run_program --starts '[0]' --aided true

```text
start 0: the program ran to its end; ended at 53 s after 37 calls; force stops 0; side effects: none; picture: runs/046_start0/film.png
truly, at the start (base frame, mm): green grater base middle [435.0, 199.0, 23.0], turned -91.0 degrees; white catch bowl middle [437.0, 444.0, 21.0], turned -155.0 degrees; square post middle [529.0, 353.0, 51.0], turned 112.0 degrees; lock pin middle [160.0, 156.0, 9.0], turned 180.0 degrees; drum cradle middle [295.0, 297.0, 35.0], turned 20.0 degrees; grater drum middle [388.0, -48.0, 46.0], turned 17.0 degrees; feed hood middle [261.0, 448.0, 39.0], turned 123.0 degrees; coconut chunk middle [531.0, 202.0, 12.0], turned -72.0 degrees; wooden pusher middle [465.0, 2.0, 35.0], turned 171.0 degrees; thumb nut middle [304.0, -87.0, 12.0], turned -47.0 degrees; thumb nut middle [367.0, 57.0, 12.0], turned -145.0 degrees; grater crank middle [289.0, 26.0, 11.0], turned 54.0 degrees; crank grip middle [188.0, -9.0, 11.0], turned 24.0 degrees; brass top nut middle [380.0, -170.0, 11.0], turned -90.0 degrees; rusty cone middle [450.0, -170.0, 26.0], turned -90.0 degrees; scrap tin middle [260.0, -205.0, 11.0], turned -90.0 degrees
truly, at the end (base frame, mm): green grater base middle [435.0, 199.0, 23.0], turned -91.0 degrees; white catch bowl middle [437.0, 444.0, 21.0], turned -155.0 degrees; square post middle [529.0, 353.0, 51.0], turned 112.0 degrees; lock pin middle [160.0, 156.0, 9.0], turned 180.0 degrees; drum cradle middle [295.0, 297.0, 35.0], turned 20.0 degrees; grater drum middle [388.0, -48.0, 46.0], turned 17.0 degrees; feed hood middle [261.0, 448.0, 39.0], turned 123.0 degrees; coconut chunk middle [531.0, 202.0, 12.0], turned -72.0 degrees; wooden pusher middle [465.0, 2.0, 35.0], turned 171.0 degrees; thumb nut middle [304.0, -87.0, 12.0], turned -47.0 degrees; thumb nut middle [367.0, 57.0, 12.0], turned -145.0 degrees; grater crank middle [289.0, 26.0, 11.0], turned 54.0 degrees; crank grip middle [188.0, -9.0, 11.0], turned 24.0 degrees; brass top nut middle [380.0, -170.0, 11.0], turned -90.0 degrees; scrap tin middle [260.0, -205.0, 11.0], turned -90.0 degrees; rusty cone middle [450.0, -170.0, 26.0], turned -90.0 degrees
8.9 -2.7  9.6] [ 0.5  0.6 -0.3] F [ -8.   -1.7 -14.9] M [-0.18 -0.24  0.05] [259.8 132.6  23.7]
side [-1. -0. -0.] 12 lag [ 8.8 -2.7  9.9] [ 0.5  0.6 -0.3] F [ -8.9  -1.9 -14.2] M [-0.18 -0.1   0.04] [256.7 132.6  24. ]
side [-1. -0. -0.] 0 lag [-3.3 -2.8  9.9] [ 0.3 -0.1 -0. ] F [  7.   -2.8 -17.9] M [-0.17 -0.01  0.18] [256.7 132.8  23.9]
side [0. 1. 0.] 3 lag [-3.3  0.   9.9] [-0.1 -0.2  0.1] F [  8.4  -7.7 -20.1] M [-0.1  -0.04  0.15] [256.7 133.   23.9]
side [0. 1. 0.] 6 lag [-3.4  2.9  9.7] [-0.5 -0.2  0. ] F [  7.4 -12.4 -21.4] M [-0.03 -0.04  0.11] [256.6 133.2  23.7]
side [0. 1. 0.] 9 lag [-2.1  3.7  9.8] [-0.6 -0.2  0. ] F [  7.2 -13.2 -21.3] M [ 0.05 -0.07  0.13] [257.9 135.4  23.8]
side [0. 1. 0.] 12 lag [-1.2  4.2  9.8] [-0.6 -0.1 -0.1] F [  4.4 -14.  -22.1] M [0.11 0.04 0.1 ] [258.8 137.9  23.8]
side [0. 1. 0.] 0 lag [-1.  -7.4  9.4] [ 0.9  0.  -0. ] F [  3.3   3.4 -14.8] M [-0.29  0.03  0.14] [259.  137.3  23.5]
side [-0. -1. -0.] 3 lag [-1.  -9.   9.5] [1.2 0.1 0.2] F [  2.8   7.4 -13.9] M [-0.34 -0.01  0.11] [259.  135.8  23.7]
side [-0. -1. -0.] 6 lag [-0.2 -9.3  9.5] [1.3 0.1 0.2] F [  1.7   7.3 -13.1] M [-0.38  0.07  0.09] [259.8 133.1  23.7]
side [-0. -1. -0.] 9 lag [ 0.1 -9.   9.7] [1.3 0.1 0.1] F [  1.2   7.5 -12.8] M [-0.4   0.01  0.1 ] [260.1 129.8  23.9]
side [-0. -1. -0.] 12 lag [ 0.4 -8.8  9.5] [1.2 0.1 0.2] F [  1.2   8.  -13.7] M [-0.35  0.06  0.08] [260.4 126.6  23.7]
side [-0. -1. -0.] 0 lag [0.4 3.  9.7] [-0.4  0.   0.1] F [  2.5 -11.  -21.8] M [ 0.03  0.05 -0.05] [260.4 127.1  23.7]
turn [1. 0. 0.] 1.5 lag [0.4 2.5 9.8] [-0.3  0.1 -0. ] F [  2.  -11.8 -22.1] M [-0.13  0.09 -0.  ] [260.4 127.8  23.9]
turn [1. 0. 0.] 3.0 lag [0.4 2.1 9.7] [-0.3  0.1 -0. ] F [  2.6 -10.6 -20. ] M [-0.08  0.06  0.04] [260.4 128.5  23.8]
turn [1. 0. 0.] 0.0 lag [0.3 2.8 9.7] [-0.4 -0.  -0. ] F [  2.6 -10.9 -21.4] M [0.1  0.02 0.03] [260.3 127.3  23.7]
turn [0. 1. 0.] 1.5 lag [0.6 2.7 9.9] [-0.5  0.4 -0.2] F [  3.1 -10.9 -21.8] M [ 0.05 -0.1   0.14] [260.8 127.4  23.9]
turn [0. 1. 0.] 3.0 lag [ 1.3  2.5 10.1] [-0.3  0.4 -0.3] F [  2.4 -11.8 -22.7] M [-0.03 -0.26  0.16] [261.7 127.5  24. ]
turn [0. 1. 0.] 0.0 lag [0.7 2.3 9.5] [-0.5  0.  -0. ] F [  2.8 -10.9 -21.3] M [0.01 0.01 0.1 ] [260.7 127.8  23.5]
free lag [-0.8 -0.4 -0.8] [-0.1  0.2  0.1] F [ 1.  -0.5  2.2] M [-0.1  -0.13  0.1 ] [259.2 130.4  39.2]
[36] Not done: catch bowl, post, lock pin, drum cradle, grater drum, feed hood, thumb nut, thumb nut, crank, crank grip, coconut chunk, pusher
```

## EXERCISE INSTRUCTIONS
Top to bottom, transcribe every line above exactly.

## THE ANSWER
run_program --starts '[0]' --aided true

```text
start 0: the program ran to its end; ended at 53 s after 37 calls; force stops 0; side effects: none; picture: runs/046_start0/film.png
truly, at the start (base frame, mm): green grater base middle [435.0, 199.0, 23.0], turned -91.0 degrees; white catch bowl middle [437.0, 444.0, 21.0], turned -155.0 degrees; square post middle [529.0, 353.0, 51.0], turned 112.0 degrees; lock pin middle [160.0, 156.0, 9.0], turned 180.0 degrees; drum cradle middle [295.0, 297.0, 35.0], turned 20.0 degrees; grater drum middle [388.0, -48.0, 46.0], turned 17.0 degrees; feed hood middle [261.0, 448.0, 39.0], turned 123.0 degrees; coconut chunk middle [531.0, 202.0, 12.0], turned -72.0 degrees; wooden pusher middle [465.0, 2.0, 35.0], turned 171.0 degrees; thumb nut middle [304.0, -87.0, 12.0], turned -47.0 degrees; thumb nut middle [367.0, 57.0, 12.0], turned -145.0 degrees; grater crank middle [289.0, 26.0, 11.0], turned 54.0 degrees; crank grip middle [188.0, -9.0, 11.0], turned 24.0 degrees; brass top nut middle [380.0, -170.0, 11.0], turned -90.0 degrees; rusty cone middle [450.0, -170.0, 26.0], turned -90.0 degrees; scrap tin middle [260.0, -205.0, 11.0], turned -90.0 degrees
truly, at the end (base frame, mm): green grater base middle [435.0, 199.0, 23.0], turned -91.0 degrees; white catch bowl middle [437.0, 444.0, 21.0], turned -155.0 degrees; square post middle [529.0, 353.0, 51.0], turned 112.0 degrees; lock pin middle [160.0, 156.0, 9.0], turned 180.0 degrees; drum cradle middle [295.0, 297.0, 35.0], turned 20.0 degrees; grater drum middle [388.0, -48.0, 46.0], turned 17.0 degrees; feed hood middle [261.0, 448.0, 39.0], turned 123.0 degrees; coconut chunk middle [531.0, 202.0, 12.0], turned -72.0 degrees; wooden pusher middle [465.0, 2.0, 35.0], turned 171.0 degrees; thumb nut middle [304.0, -87.0, 12.0], turned -47.0 degrees; thumb nut middle [367.0, 57.0, 12.0], turned -145.0 degrees; grater crank middle [289.0, 26.0, 11.0], turned 54.0 degrees; crank grip middle [188.0, -9.0, 11.0], turned 24.0 degrees; brass top nut middle [380.0, -170.0, 11.0], turned -90.0 degrees; scrap tin middle [260.0, -205.0, 11.0], turned -90.0 degrees; rusty cone middle [450.0, -170.0, 26.0], turned -90.0 degrees
8.9 -2.7  9.6] [ 0.5  0.6 -0.3] F [ -8.   -1.7 -14.9] M [-0.18 -0.24  0.05] [259.8 132.6  23.7]
side [-1. -0. -0.] 12 lag [ 8.8 -2.7  9.9] [ 0.5  0.6 -0.3] F [ -8.9  -1.9 -14.2] M [-0.18 -0.1   0.04] [256.7 132.6  24. ]
side [-1. -0. -0.] 0 lag [-3.3 -2.8  9.9] [ 0.3 -0.1 -0. ] F [  7.   -2.8 -17.9] M [-0.17 -0.01  0.18] [256.7 132.8  23.9]
side [0. 1. 0.] 3 lag [-3.3  0.   9.9] [-0.1 -0.2  0.1] F [  8.4  -7.7 -20.1] M [-0.1  -0.04  0.15] [256.7 133.   23.9]
side [0. 1. 0.] 6 lag [-3.4  2.9  9.7] [-0.5 -0.2  0. ] F [  7.4 -12.4 -21.4] M [-0.03 -0.04  0.11] [256.6 133.2  23.7]
side [0. 1. 0.] 9 lag [-2.1  3.7  9.8] [-0.6 -0.2  0. ] F [  7.2 -13.2 -21.3] M [ 0.05 -0.07  0.13] [257.9 135.4  23.8]
side [0. 1. 0.] 12 lag [-1.2  4.2  9.8] [-0.6 -0.1 -0.1] F [  4.4 -14.  -22.1] M [0.11 0.04 0.1 ] [258.8 137.9  23.8]
side [0. 1. 0.] 0 lag [-1.  -7.4  9.4] [ 0.9  0.  -0. ] F [  3.3   3.4 -14.8] M [-0.29  0.03  0.14] [259.  137.3  23.5]
side [-0. -1. -0.] 3 lag [-1.  -9.   9.5] [1.2 0.1 0.2] F [  2.8   7.4 -13.9] M [-0.34 -0.01  0.11] [259.  135.8  23.7]
side [-0. -1. -0.] 6 lag [-0.2 -9.3  9.5] [1.3 0.1 0.2] F [  1.7   7.3 -13.1] M [-0.38  0.07  0.09] [259.8 133.1  23.7]
side [-0. -1. -0.] 9 lag [ 0.1 -9.   9.7] [1.3 0.1 0.1] F [  1.2   7.5 -12.8] M [-0.4   0.01  0.1 ] [260.1 129.8  23.9]
side [-0. -1. -0.] 12 lag [ 0.4 -8.8  9.5] [1.2 0.1 0.2] F [  1.2   8.  -13.7] M [-0.35  0.06  0.08] [260.4 126.6  23.7]
side [-0. -1. -0.] 0 lag [0.4 3.  9.7] [-0.4  0.   0.1] F [  2.5 -11.  -21.8] M [ 0.03  0.05 -0.05] [260.4 127.1  23.7]
turn [1. 0. 0.] 1.5 lag [0.4 2.5 9.8] [-0.3  0.1 -0. ] F [  2.  -11.8 -22.1] M [-0.13  0.09 -0.  ] [260.4 127.8  23.9]
turn [1. 0. 0.] 3.0 lag [0.4 2.1 9.7] [-0.3  0.1 -0. ] F [  2.6 -10.6 -20. ] M [-0.08  0.06  0.04] [260.4 128.5  23.8]
turn [1. 0. 0.] 0.0 lag [0.3 2.8 9.7] [-0.4 -0.  -0. ] F [  2.6 -10.9 -21.4] M [0.1  0.02 0.03] [260.3 127.3  23.7]
turn [0. 1. 0.] 1.5 lag [0.6 2.7 9.9] [-0.5  0.4 -0.2] F [  3.1 -10.9 -21.8] M [ 0.05 -0.1   0.14] [260.8 127.4  23.9]
turn [0. 1. 0.] 3.0 lag [ 1.3  2.5 10.1] [-0.3  0.4 -0.3] F [  2.4 -11.8 -22.7] M [-0.03 -0.26  0.16] [261.7 127.5  24. ]
turn [0. 1. 0.] 0.0 lag [0.7 2.3 9.5] [-0.5  0.  -0. ] F [  2.8 -10.9 -21.3] M [0.01 0.01 0.1 ] [260.7 127.8  23.5]
free lag [-0.8 -0.4 -0.8] [-0.1  0.2  0.1] F [ 1.  -0.5  2.2] M [-0.1  -0.13  0.1 ] [259.2 130.4  39.2]
[36] Not done: catch bowl, post, lock pin, drum cradle, grater drum, feed hood, thumb nut, thumb nut, crank, crank grip, coconut chunk, pusher
```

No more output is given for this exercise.